Well, it was fun LARPing as a Knicks fan while the season lasted. Hopefully Timothy Chalamet channels this disappointment into an inspired performance in Dune: Part Three.
Today, we’ve got the Solana Attestation Service, memecoin volumes climbing, and a novel SOL staking ETF filing:
Solana's new attestation service
Stop right there. Hall pass? In a permissionless world, it's an awkward question. Blockchains weren't really built for access control; they were built to say yes to anyone with a private key.
But as crypto collides more and more with life outside our little bubble, the need for permissions has become unavoidable. Who's old enough to enter? Who lives in the correct country? Who has permission to vote, and how many times? Who isn't a bot?
For too long, the only answers have come from walled-off KYC platforms or one-off user flows that trap dev teams in maintenance purgatory. Every dapp that wants to check a credential ends up rebuilding the same brittle backend over and over, and users get stuck re-proving their right to access at every door.
Many builders are working on this today, but here in Solana land, there's one solution in particular that's seen a lot of buzz of late. The Solana Attestation Service (SAS) is a new open protocol for turning off-chain facts into reusable, verifiable claims that stick to your wallet like a passport stamp.

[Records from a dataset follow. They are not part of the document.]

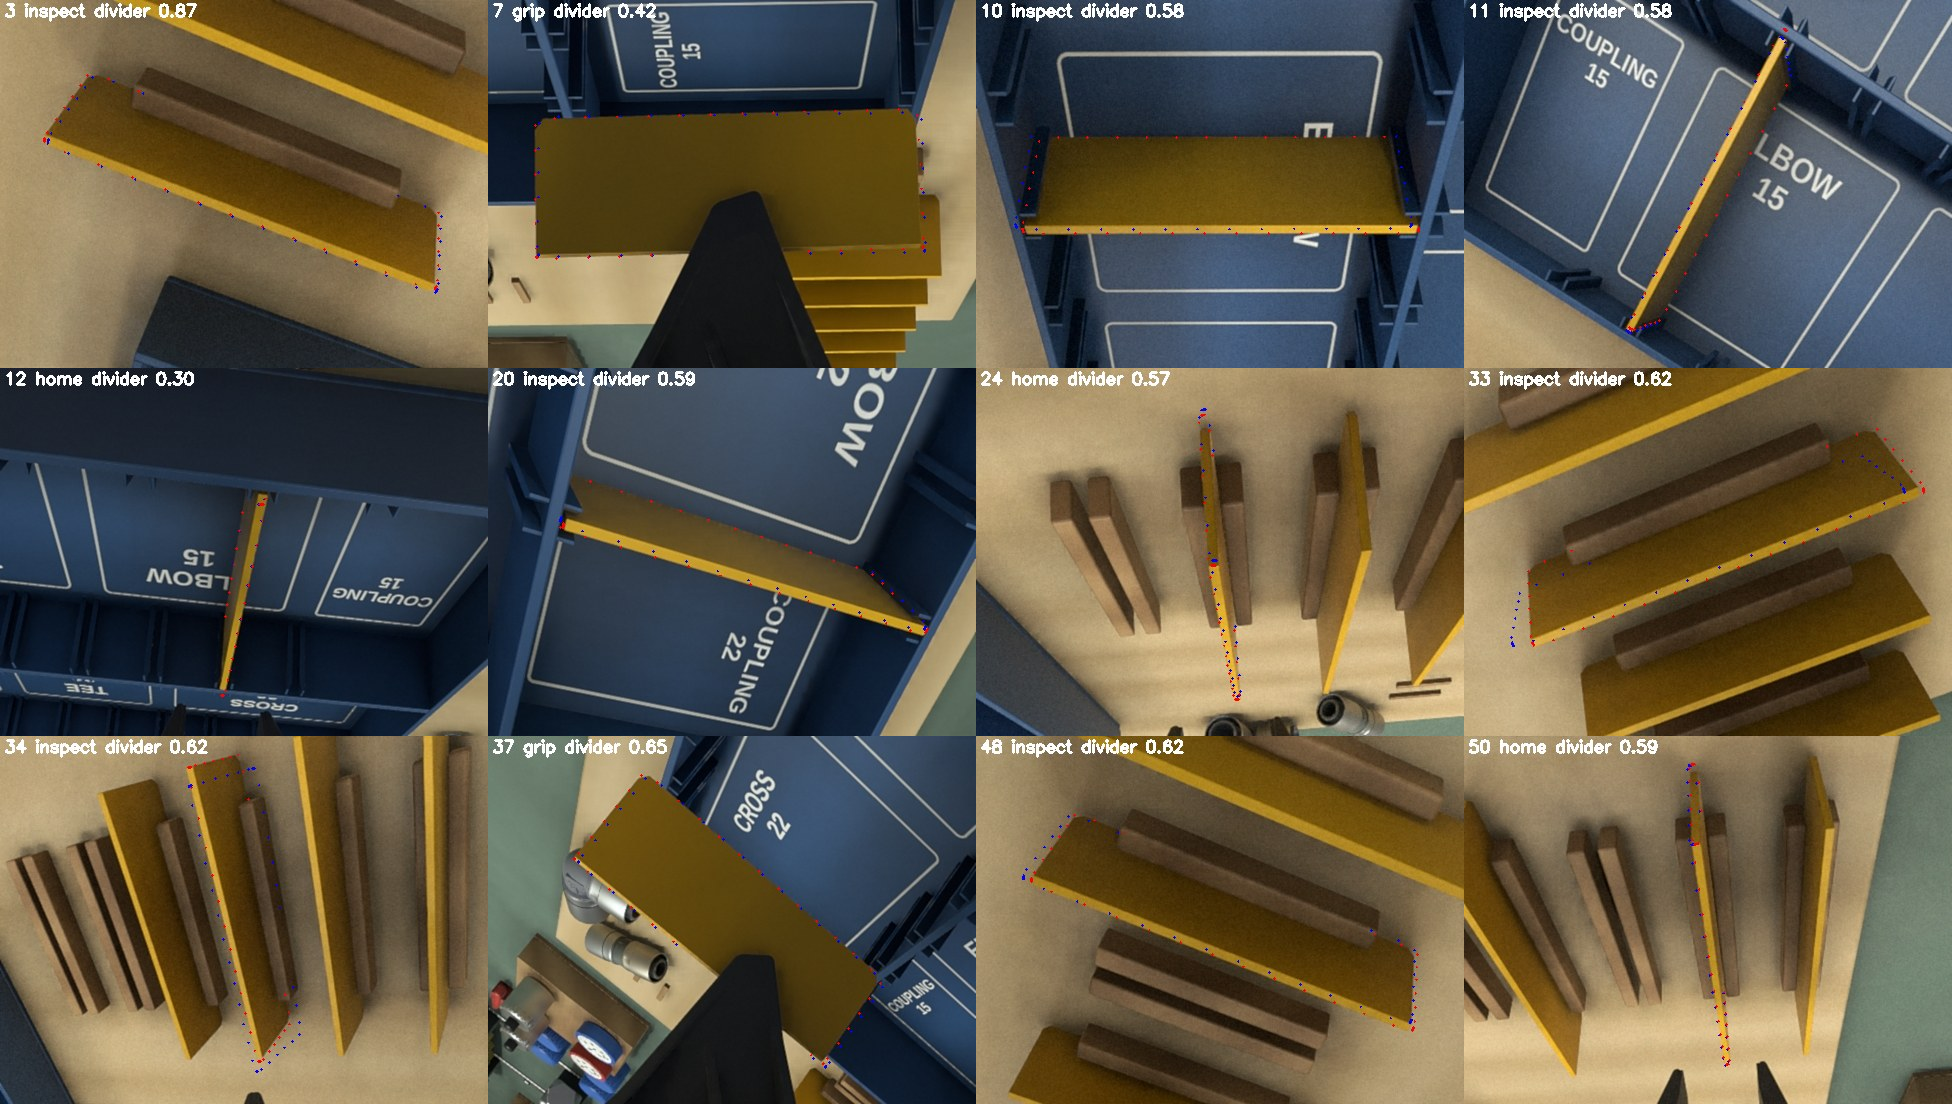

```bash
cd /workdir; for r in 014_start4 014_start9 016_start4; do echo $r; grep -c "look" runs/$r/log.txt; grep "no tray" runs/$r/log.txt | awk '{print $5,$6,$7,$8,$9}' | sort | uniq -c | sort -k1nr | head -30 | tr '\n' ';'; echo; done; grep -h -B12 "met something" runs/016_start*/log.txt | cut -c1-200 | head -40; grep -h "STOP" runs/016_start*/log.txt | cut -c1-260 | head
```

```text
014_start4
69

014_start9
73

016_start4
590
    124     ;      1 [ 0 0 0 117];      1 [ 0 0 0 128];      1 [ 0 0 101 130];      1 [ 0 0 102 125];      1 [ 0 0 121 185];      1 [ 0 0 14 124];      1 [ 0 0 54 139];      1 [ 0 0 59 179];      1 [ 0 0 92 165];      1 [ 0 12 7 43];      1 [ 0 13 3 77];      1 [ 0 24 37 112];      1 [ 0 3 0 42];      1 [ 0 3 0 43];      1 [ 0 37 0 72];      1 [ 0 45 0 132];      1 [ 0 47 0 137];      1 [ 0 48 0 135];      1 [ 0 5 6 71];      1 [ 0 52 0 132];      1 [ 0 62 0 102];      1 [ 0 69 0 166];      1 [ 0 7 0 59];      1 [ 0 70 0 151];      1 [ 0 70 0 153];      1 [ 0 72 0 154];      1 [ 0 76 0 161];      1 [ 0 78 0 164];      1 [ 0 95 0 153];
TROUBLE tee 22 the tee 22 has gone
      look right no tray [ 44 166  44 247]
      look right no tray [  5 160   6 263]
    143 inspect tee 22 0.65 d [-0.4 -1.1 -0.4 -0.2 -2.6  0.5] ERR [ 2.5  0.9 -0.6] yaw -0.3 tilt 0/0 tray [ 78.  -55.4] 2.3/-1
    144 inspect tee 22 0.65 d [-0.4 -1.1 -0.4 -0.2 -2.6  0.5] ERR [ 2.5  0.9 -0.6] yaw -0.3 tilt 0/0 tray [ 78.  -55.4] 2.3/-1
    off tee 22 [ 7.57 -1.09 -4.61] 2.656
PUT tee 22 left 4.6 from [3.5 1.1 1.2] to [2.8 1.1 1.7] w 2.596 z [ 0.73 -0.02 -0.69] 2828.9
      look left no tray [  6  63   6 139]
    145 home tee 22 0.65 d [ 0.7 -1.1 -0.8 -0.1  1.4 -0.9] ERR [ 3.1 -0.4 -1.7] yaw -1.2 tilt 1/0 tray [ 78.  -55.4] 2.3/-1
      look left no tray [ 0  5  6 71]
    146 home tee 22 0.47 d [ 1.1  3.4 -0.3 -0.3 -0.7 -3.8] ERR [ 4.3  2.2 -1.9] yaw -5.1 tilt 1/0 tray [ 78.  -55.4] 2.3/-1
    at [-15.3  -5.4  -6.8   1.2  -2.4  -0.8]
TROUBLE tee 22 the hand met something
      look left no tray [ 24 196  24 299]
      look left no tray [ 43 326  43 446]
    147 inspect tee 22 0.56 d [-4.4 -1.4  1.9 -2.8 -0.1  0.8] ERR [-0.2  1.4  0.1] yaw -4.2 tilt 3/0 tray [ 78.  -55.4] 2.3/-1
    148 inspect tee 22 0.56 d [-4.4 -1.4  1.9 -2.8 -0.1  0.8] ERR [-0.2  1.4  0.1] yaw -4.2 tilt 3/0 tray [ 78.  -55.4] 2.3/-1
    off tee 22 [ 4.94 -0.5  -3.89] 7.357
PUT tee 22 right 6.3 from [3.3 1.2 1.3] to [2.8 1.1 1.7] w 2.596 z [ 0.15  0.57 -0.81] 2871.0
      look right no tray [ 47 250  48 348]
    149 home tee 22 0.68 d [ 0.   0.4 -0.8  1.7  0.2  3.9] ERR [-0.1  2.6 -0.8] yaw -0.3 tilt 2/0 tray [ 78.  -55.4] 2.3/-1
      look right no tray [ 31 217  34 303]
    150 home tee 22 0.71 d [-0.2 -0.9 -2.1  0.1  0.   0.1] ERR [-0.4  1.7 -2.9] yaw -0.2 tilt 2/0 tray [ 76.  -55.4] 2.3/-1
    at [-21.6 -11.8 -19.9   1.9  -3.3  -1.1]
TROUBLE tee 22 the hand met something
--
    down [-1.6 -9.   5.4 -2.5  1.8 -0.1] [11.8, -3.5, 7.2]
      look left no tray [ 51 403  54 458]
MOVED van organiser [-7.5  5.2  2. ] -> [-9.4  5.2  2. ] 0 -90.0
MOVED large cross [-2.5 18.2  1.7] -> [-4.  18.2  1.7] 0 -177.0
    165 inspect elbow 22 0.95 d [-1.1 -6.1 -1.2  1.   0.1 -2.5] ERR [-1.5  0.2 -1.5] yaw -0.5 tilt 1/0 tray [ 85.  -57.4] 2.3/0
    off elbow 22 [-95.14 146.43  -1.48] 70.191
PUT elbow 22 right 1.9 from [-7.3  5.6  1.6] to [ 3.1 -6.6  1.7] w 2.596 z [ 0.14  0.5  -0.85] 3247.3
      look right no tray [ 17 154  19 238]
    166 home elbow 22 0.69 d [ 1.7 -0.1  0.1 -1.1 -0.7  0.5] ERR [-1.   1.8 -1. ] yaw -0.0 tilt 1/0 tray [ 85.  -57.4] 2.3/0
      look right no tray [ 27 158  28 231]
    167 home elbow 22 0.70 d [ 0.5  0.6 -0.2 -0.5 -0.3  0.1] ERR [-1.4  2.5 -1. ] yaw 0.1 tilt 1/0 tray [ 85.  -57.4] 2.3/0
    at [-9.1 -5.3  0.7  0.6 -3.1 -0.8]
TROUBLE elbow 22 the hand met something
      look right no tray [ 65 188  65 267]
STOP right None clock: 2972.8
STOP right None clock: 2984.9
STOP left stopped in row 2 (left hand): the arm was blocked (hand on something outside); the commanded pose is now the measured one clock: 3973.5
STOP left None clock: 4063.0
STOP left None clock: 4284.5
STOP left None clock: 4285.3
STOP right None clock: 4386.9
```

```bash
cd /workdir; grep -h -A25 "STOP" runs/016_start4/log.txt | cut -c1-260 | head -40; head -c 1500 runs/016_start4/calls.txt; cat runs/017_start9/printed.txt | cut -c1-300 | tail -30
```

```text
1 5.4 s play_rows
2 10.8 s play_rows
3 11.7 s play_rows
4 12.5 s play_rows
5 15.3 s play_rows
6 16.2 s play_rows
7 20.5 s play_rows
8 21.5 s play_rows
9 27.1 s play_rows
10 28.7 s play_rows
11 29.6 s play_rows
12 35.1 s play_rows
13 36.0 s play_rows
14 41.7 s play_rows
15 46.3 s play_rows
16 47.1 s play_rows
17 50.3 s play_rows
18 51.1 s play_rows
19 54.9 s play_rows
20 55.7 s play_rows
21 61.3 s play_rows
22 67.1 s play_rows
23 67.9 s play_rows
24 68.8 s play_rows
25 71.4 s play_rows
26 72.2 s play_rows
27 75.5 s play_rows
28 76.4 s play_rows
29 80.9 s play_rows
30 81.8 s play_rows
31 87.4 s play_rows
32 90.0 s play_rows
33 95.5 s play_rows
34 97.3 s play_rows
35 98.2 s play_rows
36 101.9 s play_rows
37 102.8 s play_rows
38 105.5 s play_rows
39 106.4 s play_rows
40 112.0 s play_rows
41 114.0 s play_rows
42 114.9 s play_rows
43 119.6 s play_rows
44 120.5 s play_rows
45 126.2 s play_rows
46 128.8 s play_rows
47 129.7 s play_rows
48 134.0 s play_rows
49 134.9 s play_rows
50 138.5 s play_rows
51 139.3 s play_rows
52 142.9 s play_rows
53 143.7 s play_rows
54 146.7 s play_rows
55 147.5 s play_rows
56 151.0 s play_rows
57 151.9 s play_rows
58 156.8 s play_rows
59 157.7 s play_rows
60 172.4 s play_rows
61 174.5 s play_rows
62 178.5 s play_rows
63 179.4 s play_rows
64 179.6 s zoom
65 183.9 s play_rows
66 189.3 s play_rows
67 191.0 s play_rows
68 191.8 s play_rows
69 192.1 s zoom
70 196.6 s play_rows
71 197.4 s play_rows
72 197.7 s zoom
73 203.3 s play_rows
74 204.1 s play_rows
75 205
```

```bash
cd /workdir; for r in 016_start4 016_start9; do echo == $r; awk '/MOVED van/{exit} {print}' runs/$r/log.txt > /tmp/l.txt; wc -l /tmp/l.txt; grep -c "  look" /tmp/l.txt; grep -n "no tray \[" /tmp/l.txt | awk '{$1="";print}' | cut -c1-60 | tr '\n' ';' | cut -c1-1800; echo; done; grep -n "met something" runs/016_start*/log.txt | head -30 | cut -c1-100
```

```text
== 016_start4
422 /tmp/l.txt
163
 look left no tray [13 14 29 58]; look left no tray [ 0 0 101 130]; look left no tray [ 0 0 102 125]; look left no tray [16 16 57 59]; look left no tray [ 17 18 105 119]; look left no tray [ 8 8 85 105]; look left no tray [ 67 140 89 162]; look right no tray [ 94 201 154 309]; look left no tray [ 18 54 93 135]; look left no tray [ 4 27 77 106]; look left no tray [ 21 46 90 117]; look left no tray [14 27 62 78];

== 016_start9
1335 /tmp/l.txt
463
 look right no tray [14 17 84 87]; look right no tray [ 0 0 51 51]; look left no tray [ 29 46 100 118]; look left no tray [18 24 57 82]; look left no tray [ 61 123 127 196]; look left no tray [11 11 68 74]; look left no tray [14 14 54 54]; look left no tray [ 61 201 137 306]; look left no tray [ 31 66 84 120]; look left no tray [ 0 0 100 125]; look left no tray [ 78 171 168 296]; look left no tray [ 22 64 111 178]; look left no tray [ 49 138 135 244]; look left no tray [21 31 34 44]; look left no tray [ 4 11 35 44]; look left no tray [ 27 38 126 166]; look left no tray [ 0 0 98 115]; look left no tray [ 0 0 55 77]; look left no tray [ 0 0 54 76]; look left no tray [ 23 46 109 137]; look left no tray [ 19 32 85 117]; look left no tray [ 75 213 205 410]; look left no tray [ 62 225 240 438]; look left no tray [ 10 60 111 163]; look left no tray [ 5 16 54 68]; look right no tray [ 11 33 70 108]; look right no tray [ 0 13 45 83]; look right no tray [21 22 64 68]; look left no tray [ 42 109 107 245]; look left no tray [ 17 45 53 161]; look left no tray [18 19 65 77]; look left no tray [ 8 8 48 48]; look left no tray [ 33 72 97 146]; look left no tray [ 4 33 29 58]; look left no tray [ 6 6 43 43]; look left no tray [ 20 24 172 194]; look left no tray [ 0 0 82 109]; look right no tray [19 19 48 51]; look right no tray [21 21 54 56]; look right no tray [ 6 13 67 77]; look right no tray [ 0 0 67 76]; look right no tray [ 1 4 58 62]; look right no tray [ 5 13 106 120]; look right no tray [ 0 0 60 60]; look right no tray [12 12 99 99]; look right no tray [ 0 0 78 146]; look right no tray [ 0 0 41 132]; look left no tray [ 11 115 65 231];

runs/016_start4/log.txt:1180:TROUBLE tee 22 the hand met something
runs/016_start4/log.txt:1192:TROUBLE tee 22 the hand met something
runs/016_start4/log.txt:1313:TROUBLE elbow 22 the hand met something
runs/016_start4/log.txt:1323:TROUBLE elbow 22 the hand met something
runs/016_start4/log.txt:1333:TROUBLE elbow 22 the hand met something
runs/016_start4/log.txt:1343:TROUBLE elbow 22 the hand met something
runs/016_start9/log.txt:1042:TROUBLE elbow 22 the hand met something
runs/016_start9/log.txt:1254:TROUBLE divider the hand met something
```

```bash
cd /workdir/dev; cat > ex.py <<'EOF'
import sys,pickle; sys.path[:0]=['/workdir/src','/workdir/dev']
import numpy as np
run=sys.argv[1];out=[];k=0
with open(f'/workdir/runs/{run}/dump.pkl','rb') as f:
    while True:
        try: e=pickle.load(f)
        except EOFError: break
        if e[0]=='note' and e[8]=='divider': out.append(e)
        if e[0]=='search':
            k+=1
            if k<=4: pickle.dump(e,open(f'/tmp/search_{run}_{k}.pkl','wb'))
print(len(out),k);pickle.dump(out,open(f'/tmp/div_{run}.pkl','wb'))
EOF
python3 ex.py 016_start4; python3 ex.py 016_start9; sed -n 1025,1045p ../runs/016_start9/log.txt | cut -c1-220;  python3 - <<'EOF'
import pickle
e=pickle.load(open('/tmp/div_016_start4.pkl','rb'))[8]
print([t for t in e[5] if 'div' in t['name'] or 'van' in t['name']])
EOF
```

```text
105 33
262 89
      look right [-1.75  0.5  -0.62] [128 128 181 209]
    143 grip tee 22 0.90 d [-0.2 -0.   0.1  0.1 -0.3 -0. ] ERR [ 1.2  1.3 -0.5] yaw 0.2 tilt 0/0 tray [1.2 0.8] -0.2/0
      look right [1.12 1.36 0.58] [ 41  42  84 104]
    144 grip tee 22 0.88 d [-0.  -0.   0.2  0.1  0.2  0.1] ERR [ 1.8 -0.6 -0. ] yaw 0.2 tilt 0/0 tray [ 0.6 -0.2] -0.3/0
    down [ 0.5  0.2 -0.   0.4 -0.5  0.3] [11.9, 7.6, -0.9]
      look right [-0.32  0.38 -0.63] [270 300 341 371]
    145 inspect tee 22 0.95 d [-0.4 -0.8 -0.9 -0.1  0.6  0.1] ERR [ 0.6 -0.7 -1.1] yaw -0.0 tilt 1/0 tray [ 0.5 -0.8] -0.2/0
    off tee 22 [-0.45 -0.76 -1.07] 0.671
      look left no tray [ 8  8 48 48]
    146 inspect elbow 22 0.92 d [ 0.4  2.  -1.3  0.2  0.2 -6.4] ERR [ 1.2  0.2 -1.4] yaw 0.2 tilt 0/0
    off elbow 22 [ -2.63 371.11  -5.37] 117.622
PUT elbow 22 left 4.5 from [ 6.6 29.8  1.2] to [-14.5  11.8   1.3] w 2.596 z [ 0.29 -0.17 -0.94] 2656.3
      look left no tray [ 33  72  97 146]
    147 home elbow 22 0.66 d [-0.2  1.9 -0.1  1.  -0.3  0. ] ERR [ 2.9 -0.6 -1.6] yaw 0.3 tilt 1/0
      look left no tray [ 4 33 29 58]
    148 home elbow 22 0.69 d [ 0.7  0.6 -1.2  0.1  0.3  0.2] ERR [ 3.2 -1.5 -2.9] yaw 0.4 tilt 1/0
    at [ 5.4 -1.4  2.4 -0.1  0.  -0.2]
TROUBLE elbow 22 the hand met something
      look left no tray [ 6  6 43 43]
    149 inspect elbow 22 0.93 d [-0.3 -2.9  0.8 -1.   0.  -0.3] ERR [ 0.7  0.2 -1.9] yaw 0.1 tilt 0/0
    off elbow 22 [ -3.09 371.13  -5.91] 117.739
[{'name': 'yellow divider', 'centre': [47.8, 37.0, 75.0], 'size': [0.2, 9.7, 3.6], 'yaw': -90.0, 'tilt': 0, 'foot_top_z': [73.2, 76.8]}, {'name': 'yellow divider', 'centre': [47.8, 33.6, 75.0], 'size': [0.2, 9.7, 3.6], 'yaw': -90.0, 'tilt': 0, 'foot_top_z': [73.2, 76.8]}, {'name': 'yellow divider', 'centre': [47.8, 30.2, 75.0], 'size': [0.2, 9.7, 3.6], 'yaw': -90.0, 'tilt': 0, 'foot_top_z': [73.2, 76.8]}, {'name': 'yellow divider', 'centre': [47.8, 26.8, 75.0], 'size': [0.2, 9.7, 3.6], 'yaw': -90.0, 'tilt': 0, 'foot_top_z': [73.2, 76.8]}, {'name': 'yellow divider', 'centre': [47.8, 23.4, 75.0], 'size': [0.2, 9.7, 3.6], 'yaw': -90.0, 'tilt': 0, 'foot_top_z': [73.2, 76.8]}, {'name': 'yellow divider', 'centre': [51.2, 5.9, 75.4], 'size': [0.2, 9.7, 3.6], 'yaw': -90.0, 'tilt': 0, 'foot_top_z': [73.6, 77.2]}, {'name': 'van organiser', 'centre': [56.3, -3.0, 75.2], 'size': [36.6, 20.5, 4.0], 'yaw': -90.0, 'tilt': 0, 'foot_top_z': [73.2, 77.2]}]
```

Essentially, it offers a universal layer for issuing and checking identity-based credentials. Issuers, like KYC providers, DAOs, employers and maybe even governments, are now able to write signed attestations to Solana wallet addresses that can prove things like "I'm over 18," "I live in the US" or "I passed this DAO's verification process."
Dapps don't need to store or recheck that data — they just verify the stamp.
A typical attestation includes a wallet address, a claim (like "is accredited"), metadata (optional) and a signature from the issuer. Solana stores that proof onchain, where it can be queried and verified with a single SDK call.
There is no server, no user data and no custom logic. Just trust, composability and a speedy path to compliance.
It's privacy-preserving (no personal info onchain), frictionless (attest once, use everywhere) and permissionless (it's open, so anyone can build with it), resulting in a smoother, safer, more composable user experience.
Stamps earned across DAOs, onchain careers or verified actions can become inputs to everything from undercollateralized lending, to onchain reputation to dynamic governance weight.
We've already seen a few OGs take steps toward integration. Civic recently announced its intention to use SAS to issue reusable compliance credentials. Solid will let users collect stamps like "verified developer" or "founding community member." RNS.ID has said it'll be launching its own "Proof" infrastructure on SAS sometime next month.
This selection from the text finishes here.